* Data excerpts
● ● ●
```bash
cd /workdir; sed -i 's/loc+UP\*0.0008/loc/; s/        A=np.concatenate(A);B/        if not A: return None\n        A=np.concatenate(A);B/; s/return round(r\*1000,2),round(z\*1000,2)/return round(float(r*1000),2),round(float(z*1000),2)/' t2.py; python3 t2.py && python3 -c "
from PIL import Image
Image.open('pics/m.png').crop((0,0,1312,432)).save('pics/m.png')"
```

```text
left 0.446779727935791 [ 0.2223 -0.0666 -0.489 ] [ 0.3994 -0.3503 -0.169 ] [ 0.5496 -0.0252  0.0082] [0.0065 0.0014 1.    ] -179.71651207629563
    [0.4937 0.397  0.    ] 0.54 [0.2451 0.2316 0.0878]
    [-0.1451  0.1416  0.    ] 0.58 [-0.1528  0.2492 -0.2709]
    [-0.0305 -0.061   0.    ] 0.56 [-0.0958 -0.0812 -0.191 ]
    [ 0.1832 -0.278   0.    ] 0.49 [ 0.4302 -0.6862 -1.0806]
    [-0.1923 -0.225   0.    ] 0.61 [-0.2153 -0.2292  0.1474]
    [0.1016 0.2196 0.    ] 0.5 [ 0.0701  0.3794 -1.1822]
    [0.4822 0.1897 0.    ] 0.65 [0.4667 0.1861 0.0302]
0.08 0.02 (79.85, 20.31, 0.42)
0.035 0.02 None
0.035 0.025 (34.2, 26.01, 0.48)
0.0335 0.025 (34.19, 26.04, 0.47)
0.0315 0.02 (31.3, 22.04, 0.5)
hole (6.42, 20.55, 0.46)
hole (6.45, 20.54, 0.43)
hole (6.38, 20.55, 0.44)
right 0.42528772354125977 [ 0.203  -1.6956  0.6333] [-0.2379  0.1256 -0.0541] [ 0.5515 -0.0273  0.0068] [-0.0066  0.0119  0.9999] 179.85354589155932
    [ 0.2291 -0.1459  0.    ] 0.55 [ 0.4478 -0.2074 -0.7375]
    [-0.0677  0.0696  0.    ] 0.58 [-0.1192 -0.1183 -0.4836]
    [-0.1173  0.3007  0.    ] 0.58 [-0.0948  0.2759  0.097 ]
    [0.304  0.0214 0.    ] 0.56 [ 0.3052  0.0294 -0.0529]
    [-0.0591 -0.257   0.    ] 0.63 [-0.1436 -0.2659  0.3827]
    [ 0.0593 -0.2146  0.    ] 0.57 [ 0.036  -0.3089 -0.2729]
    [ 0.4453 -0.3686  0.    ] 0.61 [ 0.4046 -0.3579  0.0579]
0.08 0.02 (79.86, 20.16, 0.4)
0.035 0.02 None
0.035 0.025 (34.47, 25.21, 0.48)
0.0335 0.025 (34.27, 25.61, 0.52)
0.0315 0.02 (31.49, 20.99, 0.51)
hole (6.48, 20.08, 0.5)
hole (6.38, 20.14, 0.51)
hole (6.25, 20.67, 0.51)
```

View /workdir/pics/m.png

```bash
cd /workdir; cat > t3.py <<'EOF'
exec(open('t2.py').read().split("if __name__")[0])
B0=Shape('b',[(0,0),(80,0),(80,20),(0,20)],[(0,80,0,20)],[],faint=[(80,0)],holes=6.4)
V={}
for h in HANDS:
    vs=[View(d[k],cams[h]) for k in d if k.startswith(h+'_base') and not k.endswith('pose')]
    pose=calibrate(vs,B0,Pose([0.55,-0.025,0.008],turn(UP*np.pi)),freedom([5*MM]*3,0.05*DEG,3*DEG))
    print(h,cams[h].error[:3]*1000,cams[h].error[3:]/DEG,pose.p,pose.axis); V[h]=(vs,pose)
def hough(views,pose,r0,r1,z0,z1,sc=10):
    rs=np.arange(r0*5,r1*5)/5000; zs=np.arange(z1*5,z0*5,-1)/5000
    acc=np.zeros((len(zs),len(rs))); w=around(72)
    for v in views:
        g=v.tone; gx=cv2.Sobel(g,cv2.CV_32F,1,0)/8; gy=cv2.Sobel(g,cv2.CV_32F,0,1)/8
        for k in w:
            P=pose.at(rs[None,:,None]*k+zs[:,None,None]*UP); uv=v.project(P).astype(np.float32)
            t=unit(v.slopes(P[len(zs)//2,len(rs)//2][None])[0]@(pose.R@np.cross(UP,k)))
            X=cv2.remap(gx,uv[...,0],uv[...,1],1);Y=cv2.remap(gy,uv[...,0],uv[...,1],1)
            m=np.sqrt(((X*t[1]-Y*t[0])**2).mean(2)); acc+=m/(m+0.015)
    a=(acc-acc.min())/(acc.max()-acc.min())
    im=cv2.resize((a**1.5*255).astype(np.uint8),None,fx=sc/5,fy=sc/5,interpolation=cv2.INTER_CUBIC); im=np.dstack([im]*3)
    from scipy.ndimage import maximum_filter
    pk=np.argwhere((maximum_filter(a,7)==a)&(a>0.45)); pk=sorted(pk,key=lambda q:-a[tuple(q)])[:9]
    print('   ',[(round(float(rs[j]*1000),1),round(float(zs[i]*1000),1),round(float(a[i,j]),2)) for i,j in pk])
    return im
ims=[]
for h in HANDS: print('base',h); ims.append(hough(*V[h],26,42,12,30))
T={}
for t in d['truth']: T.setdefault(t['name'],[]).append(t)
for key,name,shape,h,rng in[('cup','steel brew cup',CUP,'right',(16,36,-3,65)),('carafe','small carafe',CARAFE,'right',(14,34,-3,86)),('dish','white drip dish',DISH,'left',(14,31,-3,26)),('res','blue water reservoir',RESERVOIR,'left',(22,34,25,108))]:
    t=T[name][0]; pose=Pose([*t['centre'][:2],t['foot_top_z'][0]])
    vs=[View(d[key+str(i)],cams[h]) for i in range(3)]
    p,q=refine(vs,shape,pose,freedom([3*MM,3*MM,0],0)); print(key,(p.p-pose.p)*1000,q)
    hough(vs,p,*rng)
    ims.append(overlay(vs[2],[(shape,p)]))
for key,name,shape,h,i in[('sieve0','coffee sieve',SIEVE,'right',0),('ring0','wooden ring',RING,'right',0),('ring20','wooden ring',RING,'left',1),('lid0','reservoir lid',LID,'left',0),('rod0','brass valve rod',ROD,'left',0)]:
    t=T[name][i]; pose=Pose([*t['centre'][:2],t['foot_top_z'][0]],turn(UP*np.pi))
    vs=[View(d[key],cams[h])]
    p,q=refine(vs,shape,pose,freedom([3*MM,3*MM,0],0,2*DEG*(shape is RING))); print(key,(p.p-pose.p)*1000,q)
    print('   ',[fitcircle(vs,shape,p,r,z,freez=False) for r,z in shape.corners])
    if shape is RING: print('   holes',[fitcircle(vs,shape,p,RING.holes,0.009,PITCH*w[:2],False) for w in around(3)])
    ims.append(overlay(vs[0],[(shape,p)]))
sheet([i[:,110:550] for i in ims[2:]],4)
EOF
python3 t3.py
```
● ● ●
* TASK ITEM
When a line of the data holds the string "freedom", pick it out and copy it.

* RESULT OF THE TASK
    pose=calibrate(vs,B0,Pose([0.55,-0.025,0.008],turn(UP*np.pi)),freedom([5*MM]*3,0.05*DEG,3*DEG))
    p,q=refine(vs,shape,pose,freedom([3*MM,3*MM,0],0)); print(key,(p.p-pose.p)*1000,q)
    p,q=refine(vs,shape,pose,freedom([3*MM,3*MM,0],0,2*DEG*(shape is RING))); print(key,(p.p-pose.p)*1000,q)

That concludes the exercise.